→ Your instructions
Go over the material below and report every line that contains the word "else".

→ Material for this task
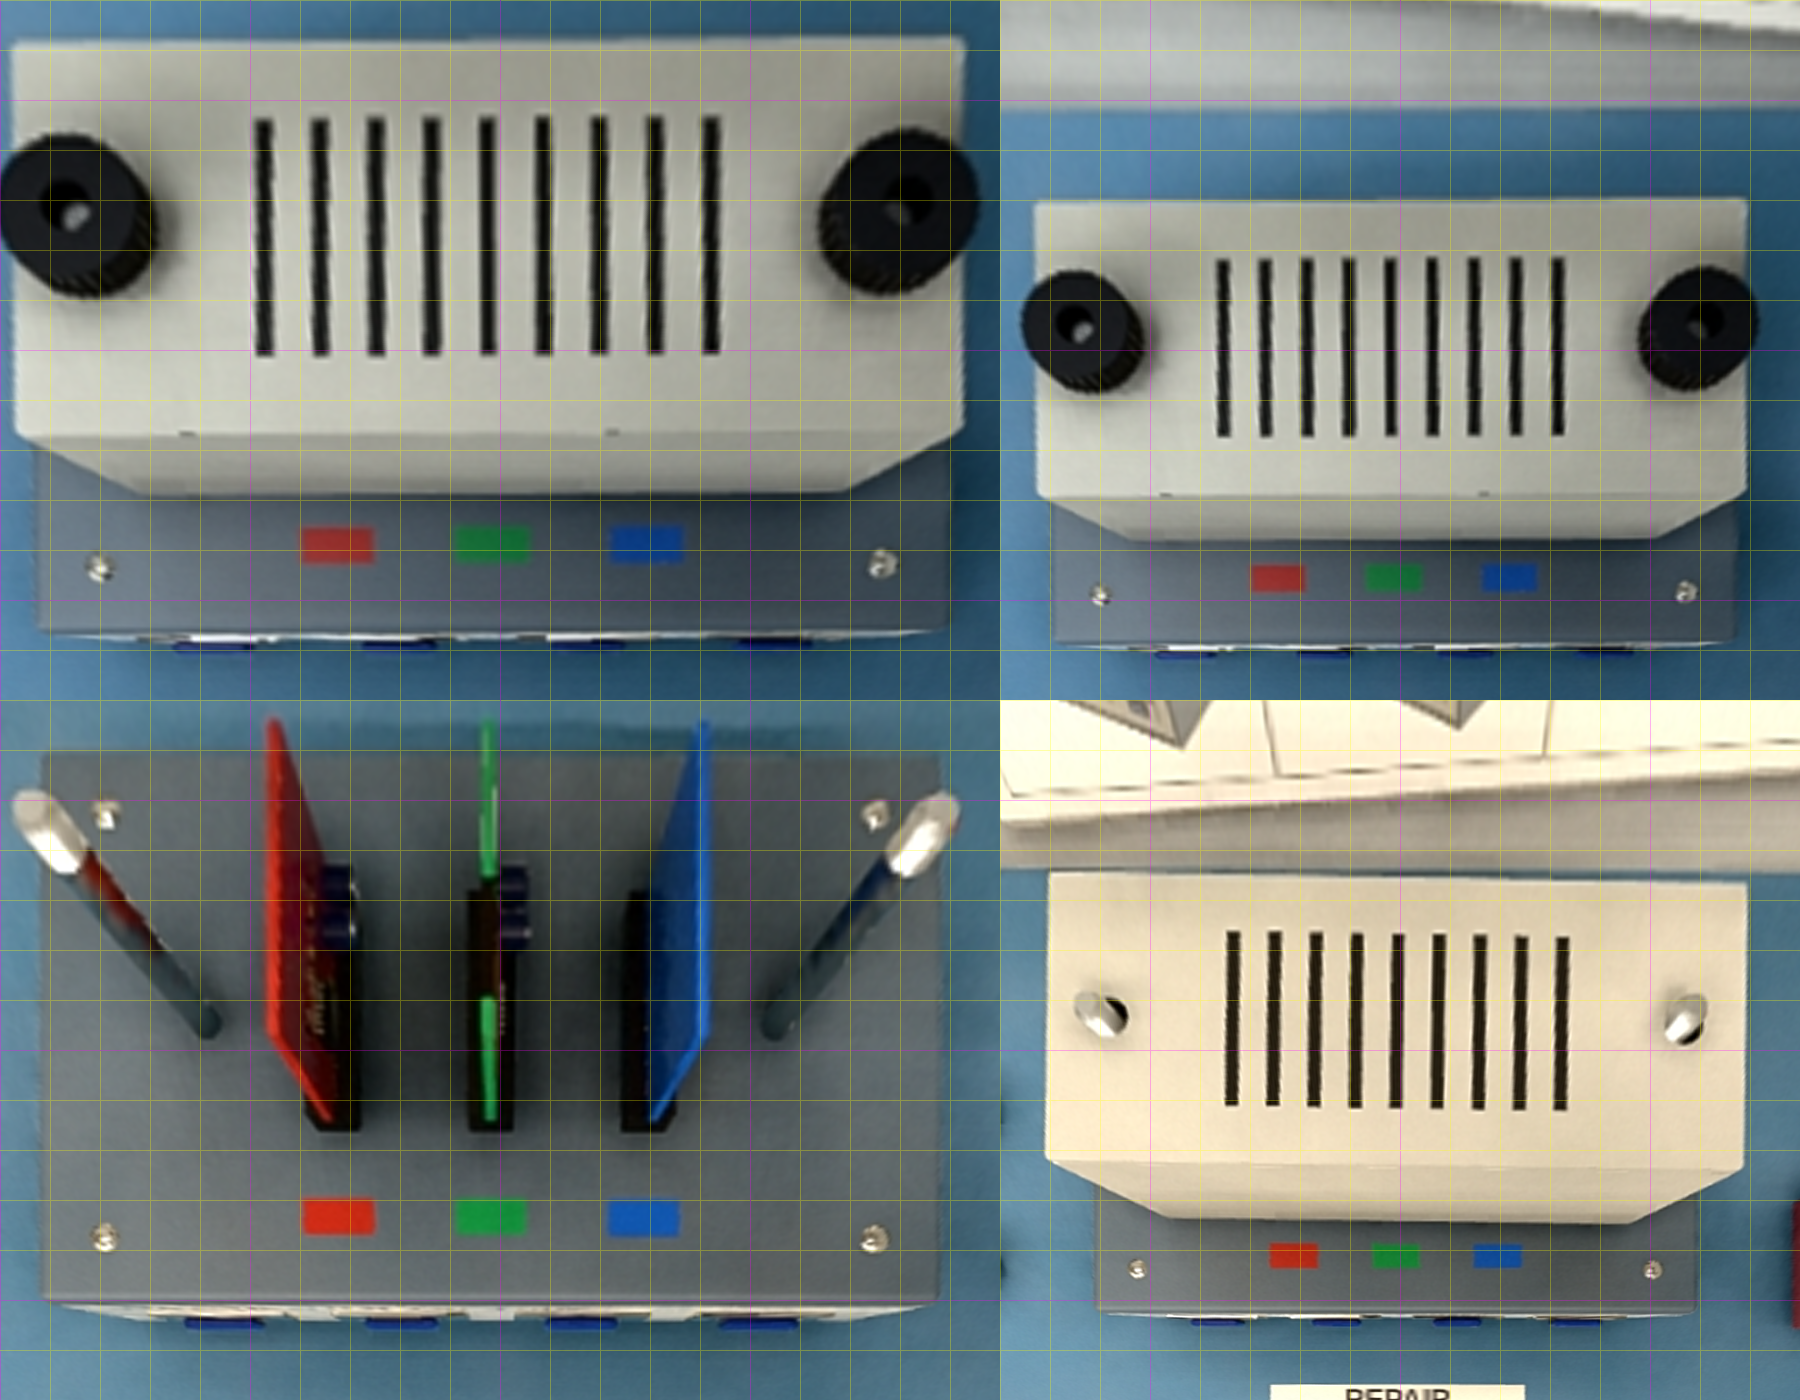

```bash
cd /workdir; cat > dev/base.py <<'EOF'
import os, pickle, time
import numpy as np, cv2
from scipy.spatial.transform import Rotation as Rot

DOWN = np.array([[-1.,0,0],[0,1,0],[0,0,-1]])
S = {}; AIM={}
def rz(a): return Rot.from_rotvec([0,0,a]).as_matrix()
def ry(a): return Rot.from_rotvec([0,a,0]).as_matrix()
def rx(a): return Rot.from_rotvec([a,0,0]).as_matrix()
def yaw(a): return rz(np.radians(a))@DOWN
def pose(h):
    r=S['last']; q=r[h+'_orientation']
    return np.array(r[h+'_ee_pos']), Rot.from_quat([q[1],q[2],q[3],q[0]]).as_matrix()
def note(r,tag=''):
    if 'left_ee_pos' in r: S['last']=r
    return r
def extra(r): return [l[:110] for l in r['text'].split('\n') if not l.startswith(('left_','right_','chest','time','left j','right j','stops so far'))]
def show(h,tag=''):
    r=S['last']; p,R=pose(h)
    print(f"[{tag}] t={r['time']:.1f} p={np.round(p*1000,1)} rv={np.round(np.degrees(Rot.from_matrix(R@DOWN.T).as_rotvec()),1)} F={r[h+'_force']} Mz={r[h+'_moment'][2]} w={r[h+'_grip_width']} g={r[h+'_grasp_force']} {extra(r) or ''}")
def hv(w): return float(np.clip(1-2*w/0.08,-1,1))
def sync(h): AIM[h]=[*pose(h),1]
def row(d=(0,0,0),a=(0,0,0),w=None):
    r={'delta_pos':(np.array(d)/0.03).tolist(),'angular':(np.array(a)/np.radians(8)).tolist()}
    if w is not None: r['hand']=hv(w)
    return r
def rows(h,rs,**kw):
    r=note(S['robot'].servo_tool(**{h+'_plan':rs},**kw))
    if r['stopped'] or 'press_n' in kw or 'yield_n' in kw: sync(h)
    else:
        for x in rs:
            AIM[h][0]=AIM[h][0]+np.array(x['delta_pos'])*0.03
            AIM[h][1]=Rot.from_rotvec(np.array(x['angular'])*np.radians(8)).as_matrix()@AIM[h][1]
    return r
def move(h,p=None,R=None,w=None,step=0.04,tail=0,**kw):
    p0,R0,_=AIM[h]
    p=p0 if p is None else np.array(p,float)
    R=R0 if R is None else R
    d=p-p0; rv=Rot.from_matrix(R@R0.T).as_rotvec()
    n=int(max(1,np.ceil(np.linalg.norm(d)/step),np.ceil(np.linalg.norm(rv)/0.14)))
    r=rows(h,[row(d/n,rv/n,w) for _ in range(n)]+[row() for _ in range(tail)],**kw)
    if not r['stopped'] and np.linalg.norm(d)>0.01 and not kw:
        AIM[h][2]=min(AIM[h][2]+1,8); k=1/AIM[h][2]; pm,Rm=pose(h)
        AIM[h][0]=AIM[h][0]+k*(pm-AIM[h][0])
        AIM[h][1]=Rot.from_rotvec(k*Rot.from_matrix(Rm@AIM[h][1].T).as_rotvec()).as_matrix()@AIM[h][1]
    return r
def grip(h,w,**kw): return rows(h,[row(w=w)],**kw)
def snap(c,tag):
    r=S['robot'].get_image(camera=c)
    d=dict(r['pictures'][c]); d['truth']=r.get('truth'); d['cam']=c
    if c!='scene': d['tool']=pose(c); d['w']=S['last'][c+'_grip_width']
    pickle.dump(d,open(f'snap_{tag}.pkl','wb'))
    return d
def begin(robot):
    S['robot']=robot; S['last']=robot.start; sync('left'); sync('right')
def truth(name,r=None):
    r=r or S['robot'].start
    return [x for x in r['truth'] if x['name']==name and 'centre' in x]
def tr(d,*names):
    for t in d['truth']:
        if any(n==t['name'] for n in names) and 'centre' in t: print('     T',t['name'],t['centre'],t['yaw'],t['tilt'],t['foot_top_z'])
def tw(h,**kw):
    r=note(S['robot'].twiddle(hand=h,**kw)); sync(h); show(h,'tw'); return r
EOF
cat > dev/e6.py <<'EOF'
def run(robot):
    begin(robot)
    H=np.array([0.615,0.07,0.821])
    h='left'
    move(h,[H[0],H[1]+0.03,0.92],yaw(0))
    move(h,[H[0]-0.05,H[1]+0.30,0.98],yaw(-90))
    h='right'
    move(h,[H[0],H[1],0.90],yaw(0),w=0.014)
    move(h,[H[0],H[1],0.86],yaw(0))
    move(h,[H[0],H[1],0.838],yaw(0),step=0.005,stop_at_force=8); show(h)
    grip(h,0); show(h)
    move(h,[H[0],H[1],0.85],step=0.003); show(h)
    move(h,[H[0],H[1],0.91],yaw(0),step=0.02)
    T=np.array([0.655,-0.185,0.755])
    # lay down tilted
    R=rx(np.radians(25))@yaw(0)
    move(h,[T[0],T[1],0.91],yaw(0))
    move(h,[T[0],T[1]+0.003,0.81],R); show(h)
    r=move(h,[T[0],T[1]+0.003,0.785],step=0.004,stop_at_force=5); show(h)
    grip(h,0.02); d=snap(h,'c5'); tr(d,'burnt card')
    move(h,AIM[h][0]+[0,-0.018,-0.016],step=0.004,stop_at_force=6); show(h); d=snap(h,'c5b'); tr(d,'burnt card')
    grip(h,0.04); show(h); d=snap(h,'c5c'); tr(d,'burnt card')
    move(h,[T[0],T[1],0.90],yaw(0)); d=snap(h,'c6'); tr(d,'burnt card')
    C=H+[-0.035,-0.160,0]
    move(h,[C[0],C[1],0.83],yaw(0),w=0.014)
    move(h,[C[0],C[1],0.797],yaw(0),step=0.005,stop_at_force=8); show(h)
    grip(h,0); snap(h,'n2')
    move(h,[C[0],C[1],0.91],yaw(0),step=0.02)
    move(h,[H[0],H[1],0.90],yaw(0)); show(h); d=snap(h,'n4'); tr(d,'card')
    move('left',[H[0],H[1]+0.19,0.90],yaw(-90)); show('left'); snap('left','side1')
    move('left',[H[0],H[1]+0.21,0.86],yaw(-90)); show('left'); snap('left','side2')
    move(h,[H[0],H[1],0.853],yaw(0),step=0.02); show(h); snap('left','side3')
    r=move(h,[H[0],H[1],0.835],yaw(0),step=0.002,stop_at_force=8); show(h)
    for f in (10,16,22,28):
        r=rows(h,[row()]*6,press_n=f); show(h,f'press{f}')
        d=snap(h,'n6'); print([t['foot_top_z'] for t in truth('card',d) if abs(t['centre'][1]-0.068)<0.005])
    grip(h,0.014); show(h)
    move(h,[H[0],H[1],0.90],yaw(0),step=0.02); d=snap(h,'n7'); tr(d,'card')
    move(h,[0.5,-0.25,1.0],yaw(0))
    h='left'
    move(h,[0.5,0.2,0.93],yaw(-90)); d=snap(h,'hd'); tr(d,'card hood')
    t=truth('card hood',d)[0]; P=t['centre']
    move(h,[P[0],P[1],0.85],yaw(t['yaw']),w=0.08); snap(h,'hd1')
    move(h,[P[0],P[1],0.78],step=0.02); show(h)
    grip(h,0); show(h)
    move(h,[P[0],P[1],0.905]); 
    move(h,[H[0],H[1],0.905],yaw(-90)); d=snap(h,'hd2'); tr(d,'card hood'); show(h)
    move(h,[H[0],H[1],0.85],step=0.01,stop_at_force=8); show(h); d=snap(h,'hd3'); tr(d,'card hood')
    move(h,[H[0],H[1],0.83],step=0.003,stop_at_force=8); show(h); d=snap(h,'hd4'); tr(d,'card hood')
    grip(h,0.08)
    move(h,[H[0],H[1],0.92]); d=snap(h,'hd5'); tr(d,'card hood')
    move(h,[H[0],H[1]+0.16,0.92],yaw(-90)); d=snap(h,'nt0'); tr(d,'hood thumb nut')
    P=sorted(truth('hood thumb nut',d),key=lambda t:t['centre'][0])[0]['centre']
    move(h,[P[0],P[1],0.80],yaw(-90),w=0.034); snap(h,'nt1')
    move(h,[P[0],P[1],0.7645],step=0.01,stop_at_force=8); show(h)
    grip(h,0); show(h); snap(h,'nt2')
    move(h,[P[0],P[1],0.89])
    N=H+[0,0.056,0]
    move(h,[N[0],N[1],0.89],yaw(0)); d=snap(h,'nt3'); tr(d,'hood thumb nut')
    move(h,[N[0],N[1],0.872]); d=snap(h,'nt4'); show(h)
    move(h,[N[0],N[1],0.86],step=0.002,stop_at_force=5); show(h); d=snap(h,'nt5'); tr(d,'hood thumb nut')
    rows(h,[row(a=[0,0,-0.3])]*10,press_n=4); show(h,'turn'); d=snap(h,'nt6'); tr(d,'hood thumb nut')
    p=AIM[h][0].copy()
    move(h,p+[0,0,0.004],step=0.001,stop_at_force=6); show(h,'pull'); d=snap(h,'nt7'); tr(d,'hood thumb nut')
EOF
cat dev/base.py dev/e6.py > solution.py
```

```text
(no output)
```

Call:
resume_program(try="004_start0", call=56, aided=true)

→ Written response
    else:
    p=p0 if p is None else np.array(p,float)
    R=R0 if R is None else R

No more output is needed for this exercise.